Ash ticked against the windshield as Julie stared out, biting her lip. All of the incoming rigs were swaddled in ungainly fat bulges of plastic. The soldiers unloading the trucks wore respirators, goggles, and jackets despite the summer heat. Others patrolled the lot with glue guns and flamethrowers.
They were burning Christmas trees — hundreds upon hundreds of Christmas trees. The whole scene looked like a demented Satanic fantasy. Say something funny, Julie thought, but her mind had gone blank. She loved Christmas. Growing up, the holidays were the best times in her life, when she and her mother visited her cousins in Tampa and m
om put on a convincing veneer of normality, drinking less, hugging her more, even joining in for carols and cooking and corny old movies like It's A Wonderful Life.
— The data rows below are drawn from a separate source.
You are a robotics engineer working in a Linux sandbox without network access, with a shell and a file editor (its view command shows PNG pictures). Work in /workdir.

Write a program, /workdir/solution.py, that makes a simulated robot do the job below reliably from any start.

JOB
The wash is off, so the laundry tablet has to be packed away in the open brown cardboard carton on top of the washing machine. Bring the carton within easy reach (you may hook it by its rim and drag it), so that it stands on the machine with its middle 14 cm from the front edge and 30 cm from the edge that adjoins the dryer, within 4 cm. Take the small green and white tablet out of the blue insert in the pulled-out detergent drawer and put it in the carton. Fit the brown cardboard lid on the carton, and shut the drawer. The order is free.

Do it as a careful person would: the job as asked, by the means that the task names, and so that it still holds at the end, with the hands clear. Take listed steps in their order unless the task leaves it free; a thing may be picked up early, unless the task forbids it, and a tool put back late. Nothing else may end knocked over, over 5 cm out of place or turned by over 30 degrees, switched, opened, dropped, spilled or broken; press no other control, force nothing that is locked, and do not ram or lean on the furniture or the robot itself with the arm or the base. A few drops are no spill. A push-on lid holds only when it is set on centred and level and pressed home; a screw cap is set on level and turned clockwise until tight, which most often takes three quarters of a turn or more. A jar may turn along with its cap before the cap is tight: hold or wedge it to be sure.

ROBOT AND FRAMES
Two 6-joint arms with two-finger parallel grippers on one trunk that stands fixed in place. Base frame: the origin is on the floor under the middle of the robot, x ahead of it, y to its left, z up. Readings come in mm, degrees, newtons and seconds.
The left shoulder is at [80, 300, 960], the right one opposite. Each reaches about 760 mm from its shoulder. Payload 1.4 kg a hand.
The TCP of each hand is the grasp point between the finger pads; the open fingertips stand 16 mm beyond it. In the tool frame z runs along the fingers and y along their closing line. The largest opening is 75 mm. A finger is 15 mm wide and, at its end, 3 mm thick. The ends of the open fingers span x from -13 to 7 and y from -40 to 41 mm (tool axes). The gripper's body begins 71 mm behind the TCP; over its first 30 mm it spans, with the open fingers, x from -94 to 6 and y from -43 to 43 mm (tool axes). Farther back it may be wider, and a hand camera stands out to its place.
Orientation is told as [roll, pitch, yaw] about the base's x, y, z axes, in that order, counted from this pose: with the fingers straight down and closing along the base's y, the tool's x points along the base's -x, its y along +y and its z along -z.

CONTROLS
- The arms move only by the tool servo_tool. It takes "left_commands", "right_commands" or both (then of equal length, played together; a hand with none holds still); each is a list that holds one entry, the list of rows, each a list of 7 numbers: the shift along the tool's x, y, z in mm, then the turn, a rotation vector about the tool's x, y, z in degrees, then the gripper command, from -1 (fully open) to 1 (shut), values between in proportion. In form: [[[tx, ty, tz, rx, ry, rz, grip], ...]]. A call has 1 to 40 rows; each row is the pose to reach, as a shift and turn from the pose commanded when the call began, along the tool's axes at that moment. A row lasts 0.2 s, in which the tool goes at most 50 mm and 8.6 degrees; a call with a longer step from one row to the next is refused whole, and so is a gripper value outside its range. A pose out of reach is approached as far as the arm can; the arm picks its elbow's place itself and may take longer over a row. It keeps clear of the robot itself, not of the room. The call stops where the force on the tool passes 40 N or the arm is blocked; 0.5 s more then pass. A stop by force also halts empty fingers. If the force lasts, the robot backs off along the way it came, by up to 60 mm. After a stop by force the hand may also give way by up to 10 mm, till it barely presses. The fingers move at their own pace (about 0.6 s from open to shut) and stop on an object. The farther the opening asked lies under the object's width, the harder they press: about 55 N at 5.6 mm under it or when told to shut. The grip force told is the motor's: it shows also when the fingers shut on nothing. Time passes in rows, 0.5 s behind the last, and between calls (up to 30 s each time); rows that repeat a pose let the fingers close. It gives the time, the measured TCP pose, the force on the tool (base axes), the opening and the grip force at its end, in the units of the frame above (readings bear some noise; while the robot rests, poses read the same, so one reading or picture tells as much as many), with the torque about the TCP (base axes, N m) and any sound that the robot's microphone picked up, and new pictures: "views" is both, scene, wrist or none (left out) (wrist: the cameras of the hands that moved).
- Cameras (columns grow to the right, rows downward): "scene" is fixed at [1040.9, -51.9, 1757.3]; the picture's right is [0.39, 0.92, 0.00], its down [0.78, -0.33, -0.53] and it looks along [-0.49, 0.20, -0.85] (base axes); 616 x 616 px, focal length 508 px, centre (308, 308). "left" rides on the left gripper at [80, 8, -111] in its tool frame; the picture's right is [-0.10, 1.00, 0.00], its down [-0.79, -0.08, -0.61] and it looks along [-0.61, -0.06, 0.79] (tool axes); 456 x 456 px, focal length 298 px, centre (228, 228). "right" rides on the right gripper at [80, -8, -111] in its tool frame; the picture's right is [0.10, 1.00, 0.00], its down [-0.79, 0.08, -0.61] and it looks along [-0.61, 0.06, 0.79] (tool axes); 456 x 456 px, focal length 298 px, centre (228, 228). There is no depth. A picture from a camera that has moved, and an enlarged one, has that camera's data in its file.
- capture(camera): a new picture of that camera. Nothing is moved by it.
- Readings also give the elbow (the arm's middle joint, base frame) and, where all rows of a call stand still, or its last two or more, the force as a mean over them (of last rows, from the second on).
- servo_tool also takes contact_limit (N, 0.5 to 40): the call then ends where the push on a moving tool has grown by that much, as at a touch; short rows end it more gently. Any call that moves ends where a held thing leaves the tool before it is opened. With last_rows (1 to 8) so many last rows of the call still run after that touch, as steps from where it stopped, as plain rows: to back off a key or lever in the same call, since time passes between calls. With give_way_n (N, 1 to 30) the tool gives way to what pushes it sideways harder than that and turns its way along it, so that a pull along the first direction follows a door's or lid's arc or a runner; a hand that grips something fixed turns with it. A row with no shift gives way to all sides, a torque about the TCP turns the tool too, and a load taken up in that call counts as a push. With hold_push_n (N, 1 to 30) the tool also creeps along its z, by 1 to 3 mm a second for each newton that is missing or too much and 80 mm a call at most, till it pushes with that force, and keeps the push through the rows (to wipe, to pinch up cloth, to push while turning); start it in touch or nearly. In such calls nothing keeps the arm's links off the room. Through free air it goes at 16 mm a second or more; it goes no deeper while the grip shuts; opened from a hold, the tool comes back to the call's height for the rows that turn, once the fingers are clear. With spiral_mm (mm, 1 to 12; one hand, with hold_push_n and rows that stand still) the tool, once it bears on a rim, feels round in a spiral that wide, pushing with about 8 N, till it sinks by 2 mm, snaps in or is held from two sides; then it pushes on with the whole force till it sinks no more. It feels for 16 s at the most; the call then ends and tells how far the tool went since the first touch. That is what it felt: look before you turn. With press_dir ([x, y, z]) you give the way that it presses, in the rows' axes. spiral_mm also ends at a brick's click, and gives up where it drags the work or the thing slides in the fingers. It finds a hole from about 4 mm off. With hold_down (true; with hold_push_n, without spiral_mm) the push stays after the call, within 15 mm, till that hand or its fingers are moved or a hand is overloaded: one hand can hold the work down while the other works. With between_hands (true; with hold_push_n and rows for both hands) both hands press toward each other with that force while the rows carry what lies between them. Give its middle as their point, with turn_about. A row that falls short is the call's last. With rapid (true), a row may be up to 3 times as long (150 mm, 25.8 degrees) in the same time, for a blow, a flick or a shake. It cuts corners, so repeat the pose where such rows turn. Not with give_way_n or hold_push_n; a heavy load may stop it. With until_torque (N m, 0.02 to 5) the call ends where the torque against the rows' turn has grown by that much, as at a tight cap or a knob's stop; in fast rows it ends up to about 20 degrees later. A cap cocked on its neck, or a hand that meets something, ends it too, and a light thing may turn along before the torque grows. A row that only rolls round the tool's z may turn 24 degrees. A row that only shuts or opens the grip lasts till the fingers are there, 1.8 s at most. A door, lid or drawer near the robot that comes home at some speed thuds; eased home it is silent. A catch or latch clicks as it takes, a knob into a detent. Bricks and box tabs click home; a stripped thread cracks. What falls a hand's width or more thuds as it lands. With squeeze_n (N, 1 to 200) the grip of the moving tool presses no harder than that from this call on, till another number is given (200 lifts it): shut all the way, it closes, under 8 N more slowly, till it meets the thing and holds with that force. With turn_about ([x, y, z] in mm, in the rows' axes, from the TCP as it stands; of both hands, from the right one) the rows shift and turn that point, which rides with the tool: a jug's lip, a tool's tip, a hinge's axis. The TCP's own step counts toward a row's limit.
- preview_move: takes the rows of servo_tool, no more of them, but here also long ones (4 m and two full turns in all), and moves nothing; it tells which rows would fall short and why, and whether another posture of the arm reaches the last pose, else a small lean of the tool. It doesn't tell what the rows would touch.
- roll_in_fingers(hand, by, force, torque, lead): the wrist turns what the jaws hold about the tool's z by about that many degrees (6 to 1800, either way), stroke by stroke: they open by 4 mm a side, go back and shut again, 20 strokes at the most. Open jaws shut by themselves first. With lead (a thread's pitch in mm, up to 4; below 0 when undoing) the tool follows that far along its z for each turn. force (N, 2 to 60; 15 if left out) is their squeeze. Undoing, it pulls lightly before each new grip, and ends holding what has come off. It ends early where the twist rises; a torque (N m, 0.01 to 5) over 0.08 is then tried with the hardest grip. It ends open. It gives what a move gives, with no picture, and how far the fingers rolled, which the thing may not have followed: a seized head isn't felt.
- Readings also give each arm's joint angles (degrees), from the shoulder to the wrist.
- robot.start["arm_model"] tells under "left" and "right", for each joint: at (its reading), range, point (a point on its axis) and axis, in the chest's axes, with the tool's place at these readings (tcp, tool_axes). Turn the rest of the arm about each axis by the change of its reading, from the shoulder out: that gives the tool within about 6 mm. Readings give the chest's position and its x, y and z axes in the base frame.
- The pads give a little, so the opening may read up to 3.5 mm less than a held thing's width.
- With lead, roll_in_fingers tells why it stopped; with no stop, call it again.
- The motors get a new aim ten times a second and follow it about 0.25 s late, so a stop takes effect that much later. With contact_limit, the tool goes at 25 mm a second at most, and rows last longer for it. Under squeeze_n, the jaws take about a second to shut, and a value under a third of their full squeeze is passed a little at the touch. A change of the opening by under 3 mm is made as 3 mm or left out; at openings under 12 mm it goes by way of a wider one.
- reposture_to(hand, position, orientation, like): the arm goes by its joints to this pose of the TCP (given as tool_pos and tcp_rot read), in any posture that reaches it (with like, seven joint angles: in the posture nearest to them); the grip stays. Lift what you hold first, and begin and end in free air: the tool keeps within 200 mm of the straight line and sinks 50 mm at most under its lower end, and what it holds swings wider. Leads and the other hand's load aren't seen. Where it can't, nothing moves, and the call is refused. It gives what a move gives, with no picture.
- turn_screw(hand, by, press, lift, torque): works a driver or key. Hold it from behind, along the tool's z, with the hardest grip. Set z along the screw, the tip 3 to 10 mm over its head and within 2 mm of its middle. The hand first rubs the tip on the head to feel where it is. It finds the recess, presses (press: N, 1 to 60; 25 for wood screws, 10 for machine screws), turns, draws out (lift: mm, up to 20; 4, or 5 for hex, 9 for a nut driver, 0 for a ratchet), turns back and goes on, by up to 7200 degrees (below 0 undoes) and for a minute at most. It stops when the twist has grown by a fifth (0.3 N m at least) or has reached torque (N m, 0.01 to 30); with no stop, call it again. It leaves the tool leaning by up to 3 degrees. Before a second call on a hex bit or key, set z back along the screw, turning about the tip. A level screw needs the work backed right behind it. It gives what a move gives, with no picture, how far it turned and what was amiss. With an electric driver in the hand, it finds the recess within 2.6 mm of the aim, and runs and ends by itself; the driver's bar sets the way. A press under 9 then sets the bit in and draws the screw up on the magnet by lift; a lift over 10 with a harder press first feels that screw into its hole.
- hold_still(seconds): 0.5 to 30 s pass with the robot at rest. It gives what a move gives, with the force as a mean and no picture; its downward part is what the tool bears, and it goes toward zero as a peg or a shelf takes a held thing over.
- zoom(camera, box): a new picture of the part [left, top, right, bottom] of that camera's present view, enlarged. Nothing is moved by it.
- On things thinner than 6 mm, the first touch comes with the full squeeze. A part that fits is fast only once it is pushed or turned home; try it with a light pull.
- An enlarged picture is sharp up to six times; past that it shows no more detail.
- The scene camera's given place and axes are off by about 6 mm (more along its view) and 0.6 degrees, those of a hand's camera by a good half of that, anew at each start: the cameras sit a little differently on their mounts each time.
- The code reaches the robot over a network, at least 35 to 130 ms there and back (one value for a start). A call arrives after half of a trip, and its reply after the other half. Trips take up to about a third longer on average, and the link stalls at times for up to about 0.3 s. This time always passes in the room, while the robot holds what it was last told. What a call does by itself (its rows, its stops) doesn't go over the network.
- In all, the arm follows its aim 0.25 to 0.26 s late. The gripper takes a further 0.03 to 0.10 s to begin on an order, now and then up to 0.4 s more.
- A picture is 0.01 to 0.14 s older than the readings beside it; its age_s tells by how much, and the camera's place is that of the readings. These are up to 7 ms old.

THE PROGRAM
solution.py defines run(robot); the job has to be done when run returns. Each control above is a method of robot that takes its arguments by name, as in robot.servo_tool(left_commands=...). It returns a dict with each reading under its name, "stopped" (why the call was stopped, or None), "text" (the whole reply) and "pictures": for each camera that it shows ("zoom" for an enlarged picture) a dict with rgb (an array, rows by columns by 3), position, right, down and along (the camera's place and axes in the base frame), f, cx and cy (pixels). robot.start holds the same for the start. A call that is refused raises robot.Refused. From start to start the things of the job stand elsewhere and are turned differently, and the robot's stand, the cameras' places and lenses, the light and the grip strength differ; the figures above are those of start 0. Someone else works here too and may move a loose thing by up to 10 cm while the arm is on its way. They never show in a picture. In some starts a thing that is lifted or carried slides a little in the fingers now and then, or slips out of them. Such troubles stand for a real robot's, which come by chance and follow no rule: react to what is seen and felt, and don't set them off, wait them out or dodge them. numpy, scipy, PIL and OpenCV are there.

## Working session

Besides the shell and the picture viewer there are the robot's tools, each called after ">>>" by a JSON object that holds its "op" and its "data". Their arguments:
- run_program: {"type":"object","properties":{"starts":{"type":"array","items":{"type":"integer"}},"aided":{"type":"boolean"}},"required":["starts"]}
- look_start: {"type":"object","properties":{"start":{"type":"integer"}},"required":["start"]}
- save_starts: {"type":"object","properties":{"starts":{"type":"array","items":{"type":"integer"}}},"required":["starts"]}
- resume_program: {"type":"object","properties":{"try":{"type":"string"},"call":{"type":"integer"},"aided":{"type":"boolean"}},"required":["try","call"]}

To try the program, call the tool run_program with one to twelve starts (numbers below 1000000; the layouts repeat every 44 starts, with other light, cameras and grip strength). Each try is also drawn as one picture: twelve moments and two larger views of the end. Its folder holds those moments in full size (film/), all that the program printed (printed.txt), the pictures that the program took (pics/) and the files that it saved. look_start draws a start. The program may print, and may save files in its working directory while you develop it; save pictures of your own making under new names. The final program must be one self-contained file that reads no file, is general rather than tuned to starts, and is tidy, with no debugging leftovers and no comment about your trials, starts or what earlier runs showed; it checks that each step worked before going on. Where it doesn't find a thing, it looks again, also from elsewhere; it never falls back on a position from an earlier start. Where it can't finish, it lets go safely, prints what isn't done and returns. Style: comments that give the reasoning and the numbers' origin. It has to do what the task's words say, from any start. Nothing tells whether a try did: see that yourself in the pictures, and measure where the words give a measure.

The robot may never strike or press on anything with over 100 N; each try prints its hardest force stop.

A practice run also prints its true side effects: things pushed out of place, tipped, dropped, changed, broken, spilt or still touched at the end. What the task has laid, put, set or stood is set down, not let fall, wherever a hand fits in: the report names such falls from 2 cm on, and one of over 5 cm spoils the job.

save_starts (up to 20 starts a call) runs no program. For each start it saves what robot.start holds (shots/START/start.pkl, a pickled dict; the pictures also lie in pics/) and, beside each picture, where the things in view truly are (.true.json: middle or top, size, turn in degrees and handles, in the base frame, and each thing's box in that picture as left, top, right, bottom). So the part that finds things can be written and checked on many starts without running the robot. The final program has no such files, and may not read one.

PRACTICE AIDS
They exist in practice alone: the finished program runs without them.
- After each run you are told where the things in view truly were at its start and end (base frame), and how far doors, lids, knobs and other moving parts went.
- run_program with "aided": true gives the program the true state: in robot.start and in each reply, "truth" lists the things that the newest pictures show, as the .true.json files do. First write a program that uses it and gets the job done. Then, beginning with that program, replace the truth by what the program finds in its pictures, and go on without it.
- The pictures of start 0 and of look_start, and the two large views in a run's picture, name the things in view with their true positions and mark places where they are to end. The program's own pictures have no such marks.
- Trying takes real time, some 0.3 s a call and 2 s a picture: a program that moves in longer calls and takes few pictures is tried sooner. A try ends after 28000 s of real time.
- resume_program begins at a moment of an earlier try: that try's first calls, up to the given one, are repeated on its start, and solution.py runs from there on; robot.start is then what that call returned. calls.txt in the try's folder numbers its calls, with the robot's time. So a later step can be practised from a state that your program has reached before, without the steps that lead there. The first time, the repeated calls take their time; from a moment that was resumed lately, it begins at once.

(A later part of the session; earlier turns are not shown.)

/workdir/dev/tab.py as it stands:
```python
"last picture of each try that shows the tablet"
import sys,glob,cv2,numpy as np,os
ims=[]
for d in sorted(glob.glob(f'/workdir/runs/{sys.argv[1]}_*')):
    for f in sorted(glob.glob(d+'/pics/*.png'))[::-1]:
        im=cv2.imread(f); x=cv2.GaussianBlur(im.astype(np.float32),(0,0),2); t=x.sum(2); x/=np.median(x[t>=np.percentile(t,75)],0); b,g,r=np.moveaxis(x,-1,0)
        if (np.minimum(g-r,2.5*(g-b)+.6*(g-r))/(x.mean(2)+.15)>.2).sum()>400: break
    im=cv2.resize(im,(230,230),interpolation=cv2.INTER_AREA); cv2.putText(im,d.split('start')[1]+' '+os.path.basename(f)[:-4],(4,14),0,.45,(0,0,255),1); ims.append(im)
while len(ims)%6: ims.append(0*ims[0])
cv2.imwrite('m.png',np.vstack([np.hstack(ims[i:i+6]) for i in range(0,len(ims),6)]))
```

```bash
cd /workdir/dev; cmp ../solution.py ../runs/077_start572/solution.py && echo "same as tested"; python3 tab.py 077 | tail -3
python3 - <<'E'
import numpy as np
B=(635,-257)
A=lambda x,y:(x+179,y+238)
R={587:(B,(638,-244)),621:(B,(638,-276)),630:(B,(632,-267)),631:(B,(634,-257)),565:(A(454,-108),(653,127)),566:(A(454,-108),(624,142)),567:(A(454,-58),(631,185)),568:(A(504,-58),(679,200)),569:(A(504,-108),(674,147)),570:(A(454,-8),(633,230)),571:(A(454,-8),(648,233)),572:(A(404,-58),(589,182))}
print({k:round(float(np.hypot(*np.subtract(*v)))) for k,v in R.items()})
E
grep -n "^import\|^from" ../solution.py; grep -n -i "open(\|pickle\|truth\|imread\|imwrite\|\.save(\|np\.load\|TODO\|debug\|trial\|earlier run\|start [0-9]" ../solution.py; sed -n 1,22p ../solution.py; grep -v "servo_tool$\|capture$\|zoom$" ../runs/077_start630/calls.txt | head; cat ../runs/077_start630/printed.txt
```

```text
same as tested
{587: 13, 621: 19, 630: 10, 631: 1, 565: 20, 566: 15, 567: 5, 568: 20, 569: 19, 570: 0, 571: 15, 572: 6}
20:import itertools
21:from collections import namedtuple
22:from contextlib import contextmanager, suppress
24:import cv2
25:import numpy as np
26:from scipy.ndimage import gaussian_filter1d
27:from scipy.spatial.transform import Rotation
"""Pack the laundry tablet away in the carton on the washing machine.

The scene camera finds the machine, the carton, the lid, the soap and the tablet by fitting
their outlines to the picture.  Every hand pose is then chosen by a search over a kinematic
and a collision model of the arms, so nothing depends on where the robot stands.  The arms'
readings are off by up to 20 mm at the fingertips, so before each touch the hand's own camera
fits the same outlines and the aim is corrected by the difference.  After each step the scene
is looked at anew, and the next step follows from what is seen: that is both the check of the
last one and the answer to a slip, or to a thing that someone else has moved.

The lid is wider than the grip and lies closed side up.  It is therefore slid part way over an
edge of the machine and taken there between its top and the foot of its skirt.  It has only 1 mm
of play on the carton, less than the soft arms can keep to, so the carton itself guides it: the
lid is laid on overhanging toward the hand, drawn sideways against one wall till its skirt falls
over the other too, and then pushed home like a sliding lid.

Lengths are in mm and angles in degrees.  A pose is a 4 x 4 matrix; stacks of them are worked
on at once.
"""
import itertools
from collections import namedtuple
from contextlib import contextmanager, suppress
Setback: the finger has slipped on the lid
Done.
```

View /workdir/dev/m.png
Watching the trees ablaze was like incinerating those memories. Worse, Julie knew this was one of the smallest burns in Montana. Rumor was there were uncontrolled fires in wide swaths of forest just east of Missoula on the Continental Divide. This hell consisted of a tiny number of trees. By the last count she'd heard, barely a thousand had been reduced to charred stumps on the Wal-Mart's flat asphalt lot. These trees were being cut from city parks and open spaces — not only to be destroyed but tested for termite samples.
Each pyre had a white tent set beside it. Technicians in yellow protective gear strode back and forth from the incoming trees and their tents with clippers, jars, chem kits, rakes, nets, spectrometers, and laptops.
"It's like Plan 9 from Outer Space," Julie said at last, turning in her seat to keep her eyes on the Wal-Mart as they broke through the heavy traffic.
"You all right?" Highsong asked.
He must have heard the slightest hitch in her voice, which left Julie both unsettled and pleased. "Sure," she said. "I'm great. Hungry. Can't wait to get out of these clothes."
That drew a glance from the cop at the wheel, a white guy with freckles. Julie smiled to herself, feeling better.
The trees aren't my fault, she thought.
Headquarters was in a preschool around the corner, which seemed goofy, but the school offered a neat space with lots of tables for the DHS and military officials who were running the show. They'd also wanted to be close to their field labs.
As soon as the cop parked his car, Julie hopped out and beelined inside, looking for Agents Coughlin or Reaves. Once again she felt that jarring sense of the surreal. Hard-voiced men and women sat among laptops and radio gear, surrounded by rainbow-colored charts of the ABCs, the solar system, and smiling cartoon dinosaurs.
She found Reaves first, a tall, thin man with thick wheat hair. He was on the phone but Julie said, "We have a problem."
Reaves recognized her without a second glance. He covered his phone with one hand and nodded. "Hey, sure, we heard about your little gang of banditos. Nice work. Just help the cops and I'll do what I can to keep the paperwork to a minimum. Thanks."